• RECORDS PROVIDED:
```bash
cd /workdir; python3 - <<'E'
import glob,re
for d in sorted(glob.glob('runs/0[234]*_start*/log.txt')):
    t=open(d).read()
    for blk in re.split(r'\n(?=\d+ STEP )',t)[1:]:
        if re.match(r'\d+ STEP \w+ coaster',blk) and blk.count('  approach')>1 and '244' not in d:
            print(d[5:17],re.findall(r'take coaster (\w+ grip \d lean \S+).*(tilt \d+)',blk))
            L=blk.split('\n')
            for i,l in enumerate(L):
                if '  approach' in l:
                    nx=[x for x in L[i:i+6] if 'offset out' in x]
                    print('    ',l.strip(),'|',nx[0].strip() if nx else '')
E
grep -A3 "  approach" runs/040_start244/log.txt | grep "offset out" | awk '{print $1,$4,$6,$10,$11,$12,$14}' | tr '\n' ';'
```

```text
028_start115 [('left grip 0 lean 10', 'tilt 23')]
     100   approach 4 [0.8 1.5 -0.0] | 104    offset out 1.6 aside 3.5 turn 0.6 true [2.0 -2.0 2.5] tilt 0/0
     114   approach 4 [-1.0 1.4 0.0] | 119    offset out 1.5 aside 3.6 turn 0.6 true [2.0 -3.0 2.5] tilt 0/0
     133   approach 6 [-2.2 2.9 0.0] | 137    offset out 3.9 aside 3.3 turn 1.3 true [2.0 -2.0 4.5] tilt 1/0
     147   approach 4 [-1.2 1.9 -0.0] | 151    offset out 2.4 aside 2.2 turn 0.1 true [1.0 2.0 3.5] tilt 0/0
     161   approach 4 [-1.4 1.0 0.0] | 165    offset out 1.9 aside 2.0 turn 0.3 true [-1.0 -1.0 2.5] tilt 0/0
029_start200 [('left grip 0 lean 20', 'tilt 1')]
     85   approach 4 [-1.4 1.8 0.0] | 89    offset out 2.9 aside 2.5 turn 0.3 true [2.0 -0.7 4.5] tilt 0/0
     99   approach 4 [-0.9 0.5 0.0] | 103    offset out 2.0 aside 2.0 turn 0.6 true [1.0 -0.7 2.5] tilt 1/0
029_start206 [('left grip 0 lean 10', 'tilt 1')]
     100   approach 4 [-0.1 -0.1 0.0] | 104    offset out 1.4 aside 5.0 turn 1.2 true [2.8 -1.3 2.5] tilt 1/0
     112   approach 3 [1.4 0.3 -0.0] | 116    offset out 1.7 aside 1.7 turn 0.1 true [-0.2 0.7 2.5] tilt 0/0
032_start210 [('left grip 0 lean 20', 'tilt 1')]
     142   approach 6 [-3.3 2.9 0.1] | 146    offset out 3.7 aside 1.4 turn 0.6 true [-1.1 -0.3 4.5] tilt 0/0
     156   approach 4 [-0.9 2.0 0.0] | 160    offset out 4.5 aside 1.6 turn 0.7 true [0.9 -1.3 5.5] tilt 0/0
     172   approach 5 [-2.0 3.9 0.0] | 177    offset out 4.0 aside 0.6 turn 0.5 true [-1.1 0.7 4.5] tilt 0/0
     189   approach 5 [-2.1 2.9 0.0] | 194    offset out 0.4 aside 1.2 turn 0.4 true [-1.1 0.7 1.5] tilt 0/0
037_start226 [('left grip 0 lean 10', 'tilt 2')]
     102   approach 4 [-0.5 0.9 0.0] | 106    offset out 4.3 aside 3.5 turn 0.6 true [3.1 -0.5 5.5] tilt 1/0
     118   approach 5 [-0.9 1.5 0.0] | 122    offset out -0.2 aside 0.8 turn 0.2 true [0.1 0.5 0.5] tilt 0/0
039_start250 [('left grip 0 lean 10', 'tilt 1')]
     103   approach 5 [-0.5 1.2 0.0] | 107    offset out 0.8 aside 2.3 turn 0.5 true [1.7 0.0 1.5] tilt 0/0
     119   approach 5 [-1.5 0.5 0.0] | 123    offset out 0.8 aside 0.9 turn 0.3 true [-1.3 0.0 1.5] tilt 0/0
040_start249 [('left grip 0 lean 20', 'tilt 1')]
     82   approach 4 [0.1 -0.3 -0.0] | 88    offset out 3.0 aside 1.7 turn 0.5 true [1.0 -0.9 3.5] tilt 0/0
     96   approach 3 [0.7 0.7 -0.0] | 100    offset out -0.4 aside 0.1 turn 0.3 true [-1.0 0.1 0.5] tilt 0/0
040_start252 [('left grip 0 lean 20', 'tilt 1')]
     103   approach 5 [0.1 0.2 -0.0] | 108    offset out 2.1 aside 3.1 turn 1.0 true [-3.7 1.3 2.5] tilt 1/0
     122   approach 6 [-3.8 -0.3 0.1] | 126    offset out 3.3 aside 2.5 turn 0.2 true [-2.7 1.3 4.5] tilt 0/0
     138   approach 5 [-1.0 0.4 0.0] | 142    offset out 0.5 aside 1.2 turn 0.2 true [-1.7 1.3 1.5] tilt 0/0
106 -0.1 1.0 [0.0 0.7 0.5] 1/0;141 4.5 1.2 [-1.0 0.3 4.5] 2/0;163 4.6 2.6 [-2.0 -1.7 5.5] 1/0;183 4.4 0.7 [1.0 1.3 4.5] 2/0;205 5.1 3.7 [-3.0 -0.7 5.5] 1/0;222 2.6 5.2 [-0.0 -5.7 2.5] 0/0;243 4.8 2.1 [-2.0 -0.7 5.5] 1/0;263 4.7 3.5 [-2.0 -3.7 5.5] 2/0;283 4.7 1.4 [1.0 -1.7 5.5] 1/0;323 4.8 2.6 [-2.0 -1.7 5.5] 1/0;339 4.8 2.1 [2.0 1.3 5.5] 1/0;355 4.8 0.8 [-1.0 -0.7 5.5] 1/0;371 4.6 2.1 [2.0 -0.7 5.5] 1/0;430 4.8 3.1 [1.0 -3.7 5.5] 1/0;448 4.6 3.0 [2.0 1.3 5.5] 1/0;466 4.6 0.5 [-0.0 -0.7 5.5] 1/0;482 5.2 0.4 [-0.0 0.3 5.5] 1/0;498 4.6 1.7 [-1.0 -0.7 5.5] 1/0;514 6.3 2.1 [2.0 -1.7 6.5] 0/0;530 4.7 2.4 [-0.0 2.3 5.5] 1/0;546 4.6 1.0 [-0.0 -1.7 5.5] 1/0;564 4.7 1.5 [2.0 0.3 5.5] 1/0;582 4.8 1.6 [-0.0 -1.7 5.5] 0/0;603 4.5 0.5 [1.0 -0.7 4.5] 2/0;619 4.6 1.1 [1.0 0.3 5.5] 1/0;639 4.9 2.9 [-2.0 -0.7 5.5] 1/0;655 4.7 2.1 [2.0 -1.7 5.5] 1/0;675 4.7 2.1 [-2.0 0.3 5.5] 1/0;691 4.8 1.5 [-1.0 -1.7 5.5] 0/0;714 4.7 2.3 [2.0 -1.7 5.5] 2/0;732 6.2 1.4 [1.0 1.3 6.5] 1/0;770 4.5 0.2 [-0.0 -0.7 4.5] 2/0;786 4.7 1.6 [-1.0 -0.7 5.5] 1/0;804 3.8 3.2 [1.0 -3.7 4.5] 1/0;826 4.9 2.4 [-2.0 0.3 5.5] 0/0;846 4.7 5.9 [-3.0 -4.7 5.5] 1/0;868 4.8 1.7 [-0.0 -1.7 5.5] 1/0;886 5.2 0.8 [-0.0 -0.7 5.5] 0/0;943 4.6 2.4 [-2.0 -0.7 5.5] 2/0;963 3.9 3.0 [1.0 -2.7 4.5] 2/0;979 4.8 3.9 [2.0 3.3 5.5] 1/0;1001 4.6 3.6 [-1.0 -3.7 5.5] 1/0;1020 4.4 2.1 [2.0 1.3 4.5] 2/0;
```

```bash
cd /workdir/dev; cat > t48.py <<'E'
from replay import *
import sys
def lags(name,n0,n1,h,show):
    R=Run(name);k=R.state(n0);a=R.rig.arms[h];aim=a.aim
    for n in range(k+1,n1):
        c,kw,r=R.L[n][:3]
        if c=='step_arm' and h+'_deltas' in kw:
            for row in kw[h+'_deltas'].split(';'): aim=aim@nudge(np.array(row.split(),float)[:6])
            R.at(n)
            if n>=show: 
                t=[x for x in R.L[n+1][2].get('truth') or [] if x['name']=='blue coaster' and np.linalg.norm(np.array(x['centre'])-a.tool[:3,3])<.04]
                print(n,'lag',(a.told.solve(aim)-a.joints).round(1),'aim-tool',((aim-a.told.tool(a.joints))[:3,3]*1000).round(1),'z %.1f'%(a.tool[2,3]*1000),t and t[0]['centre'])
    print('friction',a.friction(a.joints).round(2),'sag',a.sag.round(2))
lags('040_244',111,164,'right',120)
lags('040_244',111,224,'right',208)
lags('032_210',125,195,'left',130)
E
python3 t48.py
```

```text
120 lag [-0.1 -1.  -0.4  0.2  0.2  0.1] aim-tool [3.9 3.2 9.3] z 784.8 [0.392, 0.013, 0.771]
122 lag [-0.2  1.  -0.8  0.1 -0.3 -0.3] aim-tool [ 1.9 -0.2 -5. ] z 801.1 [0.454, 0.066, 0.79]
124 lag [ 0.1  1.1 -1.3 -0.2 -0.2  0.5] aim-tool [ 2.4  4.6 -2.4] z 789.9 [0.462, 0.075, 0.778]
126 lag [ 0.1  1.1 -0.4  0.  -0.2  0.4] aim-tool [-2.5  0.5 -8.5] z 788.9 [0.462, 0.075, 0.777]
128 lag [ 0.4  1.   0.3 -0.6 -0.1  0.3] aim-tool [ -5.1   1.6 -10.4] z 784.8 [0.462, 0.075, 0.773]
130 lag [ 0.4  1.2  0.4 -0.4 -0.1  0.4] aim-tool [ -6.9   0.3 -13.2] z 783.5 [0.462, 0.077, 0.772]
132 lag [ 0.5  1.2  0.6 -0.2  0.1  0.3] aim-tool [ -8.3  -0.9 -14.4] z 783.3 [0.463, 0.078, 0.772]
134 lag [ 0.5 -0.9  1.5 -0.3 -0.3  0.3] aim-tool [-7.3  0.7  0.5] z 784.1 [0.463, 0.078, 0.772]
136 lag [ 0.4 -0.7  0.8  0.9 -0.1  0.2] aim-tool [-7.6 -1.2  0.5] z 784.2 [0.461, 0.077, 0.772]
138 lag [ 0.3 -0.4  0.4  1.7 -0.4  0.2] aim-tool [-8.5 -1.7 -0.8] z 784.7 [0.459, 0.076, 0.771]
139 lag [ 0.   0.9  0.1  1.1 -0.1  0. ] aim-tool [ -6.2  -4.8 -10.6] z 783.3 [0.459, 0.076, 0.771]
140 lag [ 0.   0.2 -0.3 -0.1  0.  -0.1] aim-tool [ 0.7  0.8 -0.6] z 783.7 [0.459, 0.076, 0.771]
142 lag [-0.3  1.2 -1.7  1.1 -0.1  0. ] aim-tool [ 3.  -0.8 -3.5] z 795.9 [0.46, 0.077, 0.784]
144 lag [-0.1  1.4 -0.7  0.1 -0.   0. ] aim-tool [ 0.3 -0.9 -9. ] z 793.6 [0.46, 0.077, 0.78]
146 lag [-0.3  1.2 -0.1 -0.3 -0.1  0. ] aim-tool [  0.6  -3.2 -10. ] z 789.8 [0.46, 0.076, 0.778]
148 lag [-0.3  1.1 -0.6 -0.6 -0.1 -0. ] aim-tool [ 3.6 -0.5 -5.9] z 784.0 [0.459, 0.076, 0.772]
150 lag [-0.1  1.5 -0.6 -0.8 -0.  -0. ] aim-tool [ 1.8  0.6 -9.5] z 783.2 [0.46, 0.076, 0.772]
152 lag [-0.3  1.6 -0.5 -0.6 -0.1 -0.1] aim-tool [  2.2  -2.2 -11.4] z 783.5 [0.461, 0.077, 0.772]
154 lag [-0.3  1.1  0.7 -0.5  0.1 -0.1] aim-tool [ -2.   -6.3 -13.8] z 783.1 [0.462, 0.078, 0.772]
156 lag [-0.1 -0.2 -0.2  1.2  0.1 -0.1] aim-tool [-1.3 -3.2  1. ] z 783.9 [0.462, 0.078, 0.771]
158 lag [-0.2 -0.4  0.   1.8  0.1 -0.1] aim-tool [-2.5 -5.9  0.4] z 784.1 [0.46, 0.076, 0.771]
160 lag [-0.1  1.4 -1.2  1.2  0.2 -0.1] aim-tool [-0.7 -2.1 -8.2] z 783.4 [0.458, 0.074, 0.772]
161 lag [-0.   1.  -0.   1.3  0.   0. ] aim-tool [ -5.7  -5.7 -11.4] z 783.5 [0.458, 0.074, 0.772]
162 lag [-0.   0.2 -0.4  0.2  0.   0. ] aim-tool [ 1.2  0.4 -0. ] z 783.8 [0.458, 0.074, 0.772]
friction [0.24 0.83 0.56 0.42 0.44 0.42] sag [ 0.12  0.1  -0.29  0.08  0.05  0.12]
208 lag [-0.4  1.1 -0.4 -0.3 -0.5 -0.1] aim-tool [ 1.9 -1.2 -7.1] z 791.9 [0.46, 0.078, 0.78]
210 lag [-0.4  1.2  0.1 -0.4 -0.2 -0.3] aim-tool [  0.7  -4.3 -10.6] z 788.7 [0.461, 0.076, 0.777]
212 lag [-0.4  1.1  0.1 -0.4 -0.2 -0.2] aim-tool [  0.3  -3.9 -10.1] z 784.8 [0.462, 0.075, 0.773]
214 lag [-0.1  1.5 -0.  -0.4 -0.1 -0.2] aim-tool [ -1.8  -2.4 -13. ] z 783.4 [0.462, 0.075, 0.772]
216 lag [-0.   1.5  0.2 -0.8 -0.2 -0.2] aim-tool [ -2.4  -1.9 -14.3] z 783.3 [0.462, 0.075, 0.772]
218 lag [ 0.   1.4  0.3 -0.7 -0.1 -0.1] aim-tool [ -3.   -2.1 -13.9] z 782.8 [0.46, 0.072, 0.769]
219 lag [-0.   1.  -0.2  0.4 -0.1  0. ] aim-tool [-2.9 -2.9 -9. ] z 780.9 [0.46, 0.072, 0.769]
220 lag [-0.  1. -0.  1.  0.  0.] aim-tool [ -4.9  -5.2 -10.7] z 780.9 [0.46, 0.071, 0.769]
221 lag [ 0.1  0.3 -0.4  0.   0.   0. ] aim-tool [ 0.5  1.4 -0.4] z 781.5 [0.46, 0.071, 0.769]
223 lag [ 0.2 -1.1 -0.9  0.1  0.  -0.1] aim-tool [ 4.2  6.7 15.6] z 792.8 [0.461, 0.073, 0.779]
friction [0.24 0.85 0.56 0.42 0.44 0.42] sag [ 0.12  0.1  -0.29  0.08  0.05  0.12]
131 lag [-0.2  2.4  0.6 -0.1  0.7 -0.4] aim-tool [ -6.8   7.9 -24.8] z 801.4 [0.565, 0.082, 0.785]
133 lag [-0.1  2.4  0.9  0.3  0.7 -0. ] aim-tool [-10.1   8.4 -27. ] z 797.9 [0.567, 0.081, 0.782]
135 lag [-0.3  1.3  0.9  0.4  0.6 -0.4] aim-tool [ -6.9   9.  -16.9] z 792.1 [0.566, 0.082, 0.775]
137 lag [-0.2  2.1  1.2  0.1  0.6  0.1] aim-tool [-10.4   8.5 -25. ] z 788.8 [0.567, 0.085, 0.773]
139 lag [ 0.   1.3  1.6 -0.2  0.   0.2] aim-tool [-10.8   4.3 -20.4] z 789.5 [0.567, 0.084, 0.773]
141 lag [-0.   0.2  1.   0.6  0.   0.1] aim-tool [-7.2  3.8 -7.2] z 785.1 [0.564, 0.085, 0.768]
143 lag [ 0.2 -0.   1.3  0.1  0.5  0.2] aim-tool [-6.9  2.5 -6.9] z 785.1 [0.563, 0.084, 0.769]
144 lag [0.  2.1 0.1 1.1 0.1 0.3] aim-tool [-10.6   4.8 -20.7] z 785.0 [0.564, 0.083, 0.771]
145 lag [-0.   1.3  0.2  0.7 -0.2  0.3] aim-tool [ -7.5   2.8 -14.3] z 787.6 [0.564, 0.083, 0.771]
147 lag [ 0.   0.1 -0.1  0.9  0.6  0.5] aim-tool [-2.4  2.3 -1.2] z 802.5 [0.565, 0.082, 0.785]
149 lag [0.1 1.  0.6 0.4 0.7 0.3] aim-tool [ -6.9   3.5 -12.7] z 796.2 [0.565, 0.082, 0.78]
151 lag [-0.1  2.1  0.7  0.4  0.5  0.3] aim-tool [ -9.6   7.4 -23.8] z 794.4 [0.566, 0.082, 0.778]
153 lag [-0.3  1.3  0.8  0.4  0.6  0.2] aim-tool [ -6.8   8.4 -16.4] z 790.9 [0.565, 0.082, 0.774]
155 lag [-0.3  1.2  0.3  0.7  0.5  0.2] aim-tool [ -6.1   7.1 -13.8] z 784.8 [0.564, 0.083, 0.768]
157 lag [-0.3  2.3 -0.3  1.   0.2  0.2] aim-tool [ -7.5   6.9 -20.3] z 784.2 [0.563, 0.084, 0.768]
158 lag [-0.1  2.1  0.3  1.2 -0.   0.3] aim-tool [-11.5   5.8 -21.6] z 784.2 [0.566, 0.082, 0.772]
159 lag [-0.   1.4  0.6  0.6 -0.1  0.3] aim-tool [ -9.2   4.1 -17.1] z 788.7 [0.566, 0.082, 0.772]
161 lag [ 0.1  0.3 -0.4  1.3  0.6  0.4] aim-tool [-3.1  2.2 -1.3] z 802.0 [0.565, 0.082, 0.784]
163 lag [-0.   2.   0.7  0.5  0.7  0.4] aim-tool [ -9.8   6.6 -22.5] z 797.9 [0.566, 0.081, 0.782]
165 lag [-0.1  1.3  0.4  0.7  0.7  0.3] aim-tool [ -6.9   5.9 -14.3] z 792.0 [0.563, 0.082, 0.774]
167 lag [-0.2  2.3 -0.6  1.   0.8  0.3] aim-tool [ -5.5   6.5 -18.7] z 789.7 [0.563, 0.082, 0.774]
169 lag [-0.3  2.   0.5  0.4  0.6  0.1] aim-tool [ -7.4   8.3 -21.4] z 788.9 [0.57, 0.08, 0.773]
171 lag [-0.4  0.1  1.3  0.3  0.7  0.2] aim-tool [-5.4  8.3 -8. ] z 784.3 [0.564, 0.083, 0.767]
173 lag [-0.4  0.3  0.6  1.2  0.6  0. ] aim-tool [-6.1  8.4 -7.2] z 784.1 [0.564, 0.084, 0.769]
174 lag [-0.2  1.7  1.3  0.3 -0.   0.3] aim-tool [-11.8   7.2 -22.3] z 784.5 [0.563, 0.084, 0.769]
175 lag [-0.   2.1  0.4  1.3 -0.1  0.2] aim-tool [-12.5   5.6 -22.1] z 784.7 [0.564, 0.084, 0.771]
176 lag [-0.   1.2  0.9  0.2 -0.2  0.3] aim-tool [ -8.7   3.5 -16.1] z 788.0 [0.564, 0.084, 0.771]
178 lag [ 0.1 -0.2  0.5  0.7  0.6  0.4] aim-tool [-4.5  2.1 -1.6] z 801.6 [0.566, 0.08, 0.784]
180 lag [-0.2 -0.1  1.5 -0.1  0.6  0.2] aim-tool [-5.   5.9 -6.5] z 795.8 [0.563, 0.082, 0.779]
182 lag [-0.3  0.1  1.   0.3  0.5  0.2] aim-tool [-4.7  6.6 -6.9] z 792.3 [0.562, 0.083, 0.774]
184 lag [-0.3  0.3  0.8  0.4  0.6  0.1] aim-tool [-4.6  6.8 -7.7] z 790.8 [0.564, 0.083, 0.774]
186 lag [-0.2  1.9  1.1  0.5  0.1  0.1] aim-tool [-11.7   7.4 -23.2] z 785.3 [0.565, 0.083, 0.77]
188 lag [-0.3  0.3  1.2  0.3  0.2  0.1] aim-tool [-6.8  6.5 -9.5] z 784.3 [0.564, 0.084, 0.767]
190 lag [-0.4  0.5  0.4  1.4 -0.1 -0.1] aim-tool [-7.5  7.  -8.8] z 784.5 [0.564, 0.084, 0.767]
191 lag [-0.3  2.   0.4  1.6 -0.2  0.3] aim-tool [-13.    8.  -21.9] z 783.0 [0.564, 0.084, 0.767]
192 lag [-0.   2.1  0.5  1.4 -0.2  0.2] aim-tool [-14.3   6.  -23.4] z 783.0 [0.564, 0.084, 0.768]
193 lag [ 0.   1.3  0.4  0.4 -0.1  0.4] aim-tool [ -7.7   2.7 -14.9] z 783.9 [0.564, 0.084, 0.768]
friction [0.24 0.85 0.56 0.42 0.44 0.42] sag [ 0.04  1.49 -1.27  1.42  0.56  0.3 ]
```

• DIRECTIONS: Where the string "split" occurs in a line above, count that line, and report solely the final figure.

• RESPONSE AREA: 3